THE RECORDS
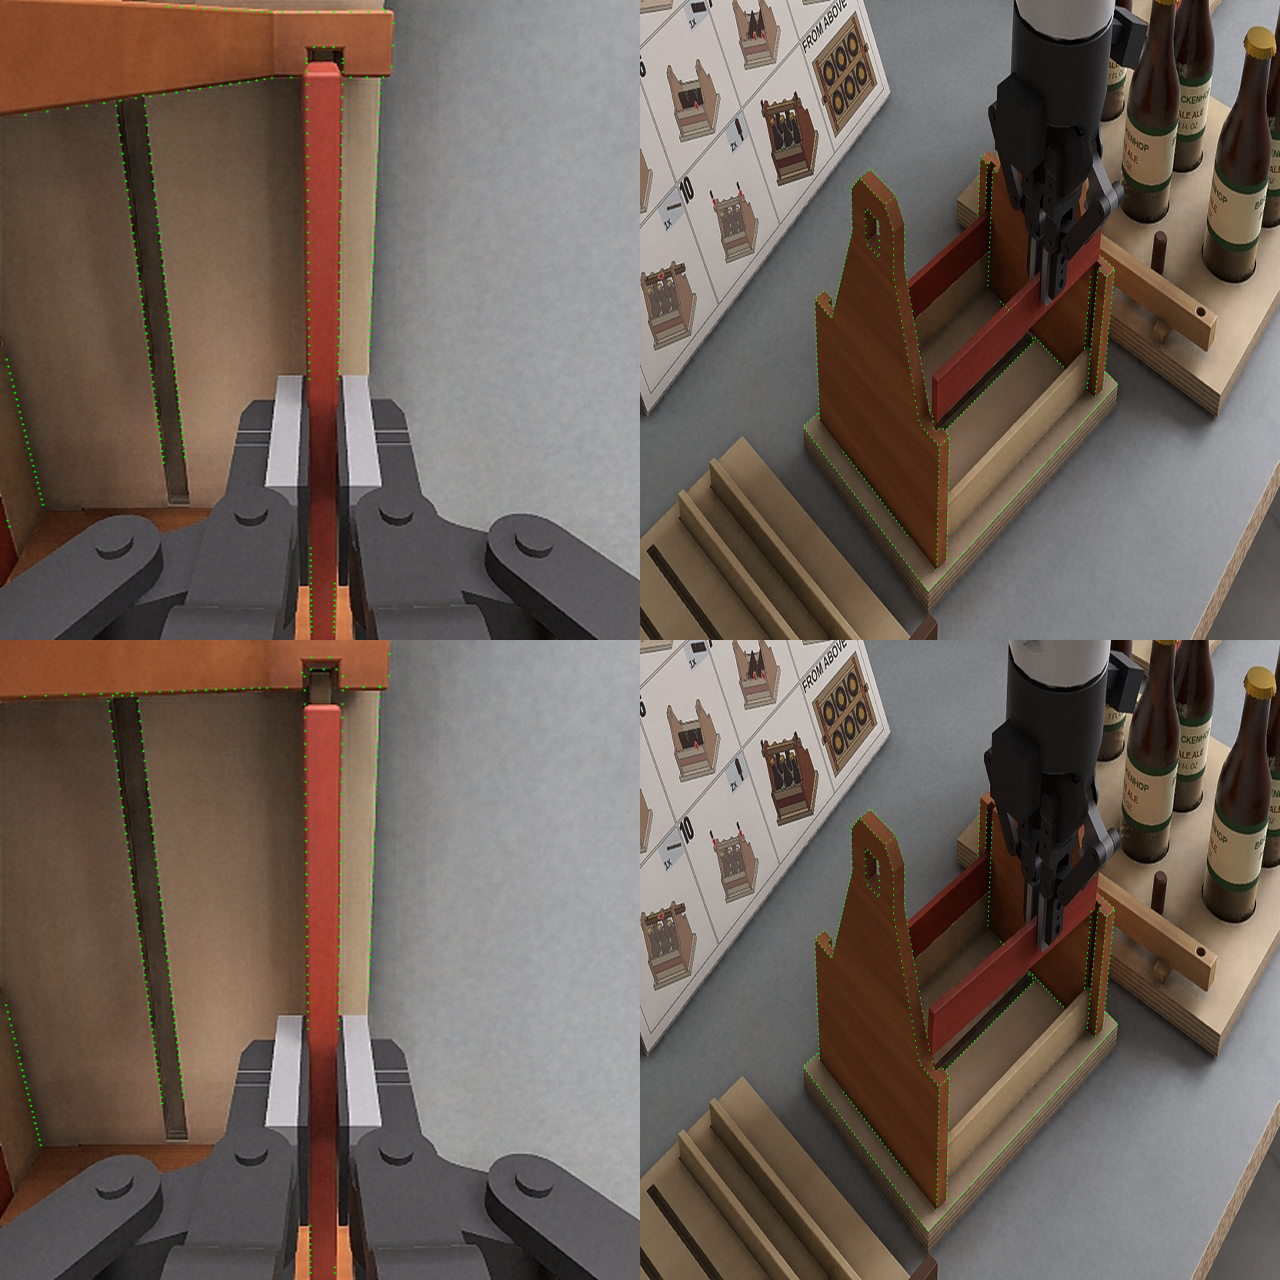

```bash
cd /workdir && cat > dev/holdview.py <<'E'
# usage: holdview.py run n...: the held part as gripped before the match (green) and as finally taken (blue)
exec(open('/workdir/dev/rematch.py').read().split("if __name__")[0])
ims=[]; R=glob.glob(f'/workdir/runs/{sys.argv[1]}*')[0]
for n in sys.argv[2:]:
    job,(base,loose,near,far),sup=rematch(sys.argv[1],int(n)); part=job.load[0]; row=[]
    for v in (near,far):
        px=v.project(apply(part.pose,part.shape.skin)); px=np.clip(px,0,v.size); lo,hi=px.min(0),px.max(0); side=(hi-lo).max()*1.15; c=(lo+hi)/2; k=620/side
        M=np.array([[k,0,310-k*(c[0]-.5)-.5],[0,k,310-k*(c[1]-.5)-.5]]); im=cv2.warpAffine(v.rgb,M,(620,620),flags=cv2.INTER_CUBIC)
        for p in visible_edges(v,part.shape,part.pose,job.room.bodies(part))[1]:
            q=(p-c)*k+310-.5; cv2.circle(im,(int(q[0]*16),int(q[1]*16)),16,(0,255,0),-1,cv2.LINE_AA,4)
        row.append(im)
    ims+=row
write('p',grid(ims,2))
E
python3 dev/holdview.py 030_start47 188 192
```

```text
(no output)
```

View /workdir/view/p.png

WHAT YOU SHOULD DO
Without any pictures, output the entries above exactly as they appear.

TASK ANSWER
```bash
cd /workdir && cat > dev/holdview.py <<'E'
# usage: holdview.py run n...: the held part as gripped before the match (green) and as finally taken (blue)
exec(open('/workdir/dev/rematch.py').read().split("if __name__")[0])
ims=[]; R=glob.glob(f'/workdir/runs/{sys.argv[1]}*')[0]
for n in sys.argv[2:]:
    job,(base,loose,near,far),sup=rematch(sys.argv[1],int(n)); part=job.load[0]; row=[]
    for v in (near,far):
        px=v.project(apply(part.pose,part.shape.skin)); px=np.clip(px,0,v.size); lo,hi=px.min(0),px.max(0); side=(hi-lo).max()*1.15; c=(lo+hi)/2; k=620/side
        M=np.array([[k,0,310-k*(c[0]-.5)-.5],[0,k,310-k*(c[1]-.5)-.5]]); im=cv2.warpAffine(v.rgb,M,(620,620),flags=cv2.INTER_CUBIC)
        for p in visible_edges(v,part.shape,part.pose,job.room.bodies(part))[1]:
            q=(p-c)*k+310-.5; cv2.circle(im,(int(q[0]*16),int(q[1]*16)),16,(0,255,0),-1,cv2.LINE_AA,4)
        row.append(im)
    ims+=row
write('p',grid(ims,2))
E
python3 dev/holdview.py 030_start47 188 192
```

```text
(no output)
```

View /workdir/view/p.png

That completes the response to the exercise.